Lenzie Howell

Personal information
- Born: December 24, 1967 Dallas, Texas, U.S.
- Died: July 18, 2020 (aged 52) Dallas, Texas, U.S.
- Listed height: 6 ft 4 in (1.93 m)
- Listed weight: 200 lb (91 kg)

Career information
- High school: Bryan Adams (Dallas, Texas)
- College: San Jacinto (1986–1988); Arkansas (1988–1990);
- NBA draft: 1990: undrafted
- Playing career: 1990–2002
- Position: Small forward
- Number: 9

Career history
- 1990–1992: Computerij Meppel
- 1992–1993: Tofaş
- 1993–1996: cuva Houthalen
- 1996–1997: castor Braine
- 1997–1998: Montpellier
- 1998–1999: Cholet
- 2000–2001: Bourg-en-Bresse
- 2001–2002: Rueil AC

Career highlights
- 2x Dutch League Most Valuable Player (1991, 1992); Dutch League Dunk champion (1992); Belgium league leading scorer (1996); SWC tournament Most Outstanding Player (1989);

= Lenzie Howell =

American basketball player (1967–2020)

Lenzie Howell (December 24, 1967 – July 18, 2020) was an American basketball player.

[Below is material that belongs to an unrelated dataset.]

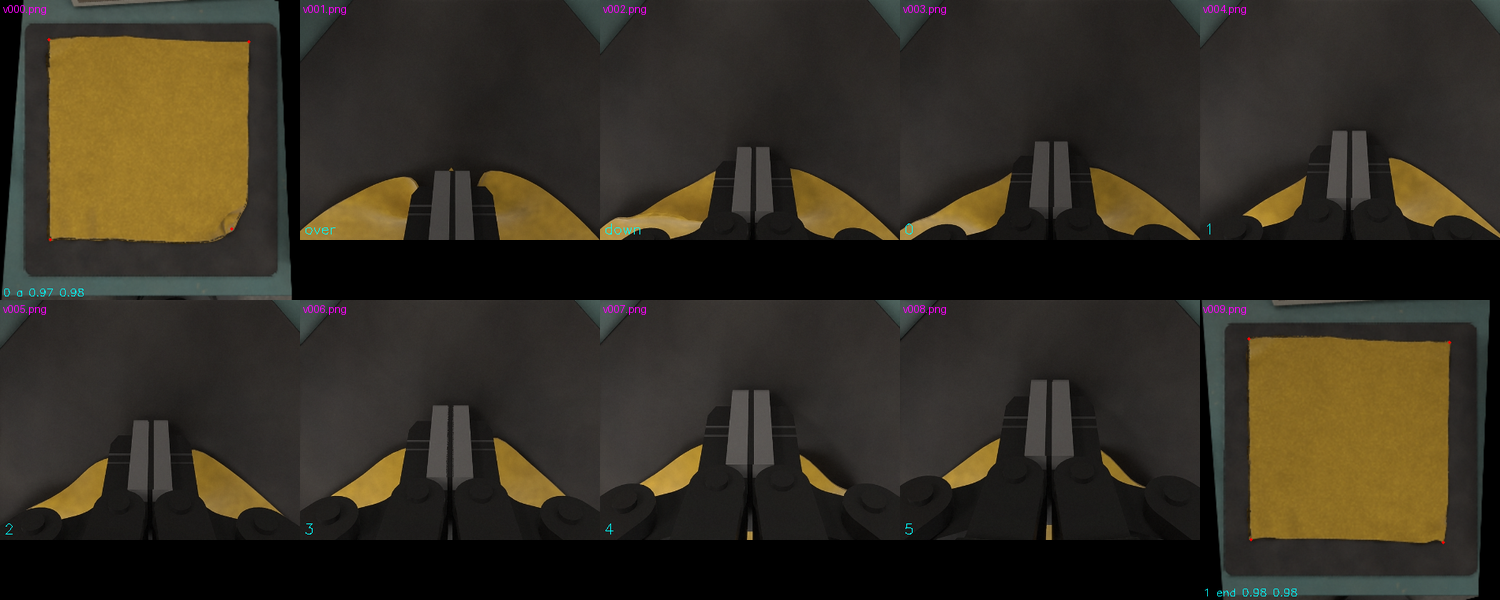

Standing at , he played as small forward. He played college basketball with Arkansas for two seasons.

During his brief college stay, Howell received several awards, including the 1989 Southwest Conference tournament Most Outstanding Player award, being named to the 1990 NCAA tournament Midwest Regional Team and winning that region's Most Outstanding Player award. Earlier that year, on February 21, Howell had arguably his finest regular season performance – 32 points, 10 rebounds, four assists and a steal against Texas A&M. Considered a great follow-up shooter, and despite typically playing against much bigger defenders, he was Arkansas' leading scorer and second-leading rebounder in the 1990 tournament and was a constant in an otherwise-erratic offense.

After his stint with Arkansas, Howell played a decade in Europe. While playing for Computerij Meppel, he won the Dutch League Most Valuable Player twice.

Lenzie Howell died on July 18, 2020, aged 52.